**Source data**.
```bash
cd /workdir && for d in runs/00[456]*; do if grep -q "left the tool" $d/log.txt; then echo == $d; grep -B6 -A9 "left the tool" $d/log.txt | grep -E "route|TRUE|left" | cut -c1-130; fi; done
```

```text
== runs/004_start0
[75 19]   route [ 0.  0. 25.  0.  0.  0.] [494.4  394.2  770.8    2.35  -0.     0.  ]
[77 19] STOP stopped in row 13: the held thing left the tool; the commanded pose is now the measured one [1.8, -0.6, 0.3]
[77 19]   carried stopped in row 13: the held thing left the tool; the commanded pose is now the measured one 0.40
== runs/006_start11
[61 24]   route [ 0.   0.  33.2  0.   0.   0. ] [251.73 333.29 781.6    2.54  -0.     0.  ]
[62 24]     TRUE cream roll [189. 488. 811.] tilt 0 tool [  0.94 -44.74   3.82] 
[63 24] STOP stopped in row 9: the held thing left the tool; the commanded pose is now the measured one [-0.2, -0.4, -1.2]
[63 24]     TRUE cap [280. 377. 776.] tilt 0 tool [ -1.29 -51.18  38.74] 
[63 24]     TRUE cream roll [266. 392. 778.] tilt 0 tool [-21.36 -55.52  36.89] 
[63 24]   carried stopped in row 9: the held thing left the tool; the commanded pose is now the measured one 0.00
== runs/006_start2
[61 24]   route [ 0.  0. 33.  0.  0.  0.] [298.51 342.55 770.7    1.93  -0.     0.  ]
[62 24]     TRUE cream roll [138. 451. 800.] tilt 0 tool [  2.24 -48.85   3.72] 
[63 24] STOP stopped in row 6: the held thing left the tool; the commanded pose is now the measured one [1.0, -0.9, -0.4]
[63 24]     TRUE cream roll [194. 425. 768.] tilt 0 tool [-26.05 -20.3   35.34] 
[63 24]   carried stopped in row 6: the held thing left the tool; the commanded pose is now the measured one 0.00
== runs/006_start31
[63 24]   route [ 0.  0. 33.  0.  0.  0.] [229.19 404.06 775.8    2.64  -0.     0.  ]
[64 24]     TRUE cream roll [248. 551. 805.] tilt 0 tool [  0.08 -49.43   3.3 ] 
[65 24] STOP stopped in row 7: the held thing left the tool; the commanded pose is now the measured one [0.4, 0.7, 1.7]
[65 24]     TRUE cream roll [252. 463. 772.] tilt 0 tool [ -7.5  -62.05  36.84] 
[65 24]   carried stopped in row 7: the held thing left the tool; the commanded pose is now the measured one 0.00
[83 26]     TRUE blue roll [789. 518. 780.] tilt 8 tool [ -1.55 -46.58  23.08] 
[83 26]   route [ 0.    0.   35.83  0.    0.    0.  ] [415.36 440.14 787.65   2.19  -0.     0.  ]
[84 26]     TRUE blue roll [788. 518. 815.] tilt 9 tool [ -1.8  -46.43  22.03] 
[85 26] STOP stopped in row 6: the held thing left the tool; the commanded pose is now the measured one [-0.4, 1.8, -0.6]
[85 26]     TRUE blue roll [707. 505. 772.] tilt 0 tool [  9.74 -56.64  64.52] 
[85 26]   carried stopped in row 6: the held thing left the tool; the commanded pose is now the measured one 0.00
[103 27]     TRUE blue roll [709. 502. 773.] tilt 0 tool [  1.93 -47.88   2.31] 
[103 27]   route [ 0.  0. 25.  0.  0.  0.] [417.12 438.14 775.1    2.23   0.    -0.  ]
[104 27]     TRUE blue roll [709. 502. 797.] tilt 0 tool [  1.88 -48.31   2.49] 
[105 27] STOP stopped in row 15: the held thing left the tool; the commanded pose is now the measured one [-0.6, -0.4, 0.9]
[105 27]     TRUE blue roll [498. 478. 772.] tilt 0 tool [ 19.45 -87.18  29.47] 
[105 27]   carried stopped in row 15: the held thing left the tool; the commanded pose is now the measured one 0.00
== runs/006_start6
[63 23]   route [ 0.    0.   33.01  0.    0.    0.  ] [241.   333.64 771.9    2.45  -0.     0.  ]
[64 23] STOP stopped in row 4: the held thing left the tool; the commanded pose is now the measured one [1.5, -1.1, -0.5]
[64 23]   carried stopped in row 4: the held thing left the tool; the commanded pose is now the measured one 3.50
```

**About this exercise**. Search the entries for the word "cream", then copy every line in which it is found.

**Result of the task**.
[62 24]     TRUE cream roll [189. 488. 811.] tilt 0 tool [  0.94 -44.74   3.82] 
[63 24]     TRUE cream roll [266. 392. 778.] tilt 0 tool [-21.36 -55.52  36.89] 
[62 24]     TRUE cream roll [138. 451. 800.] tilt 0 tool [  2.24 -48.85   3.72] 
[63 24]     TRUE cream roll [194. 425. 768.] tilt 0 tool [-26.05 -20.3   35.34] 
[64 24]     TRUE cream roll [248. 551. 805.] tilt 0 tool [  0.08 -49.43   3.3 ] 
[65 24]     TRUE cream roll [252. 463. 772.] tilt 0 tool [ -7.5  -62.05  36.84] 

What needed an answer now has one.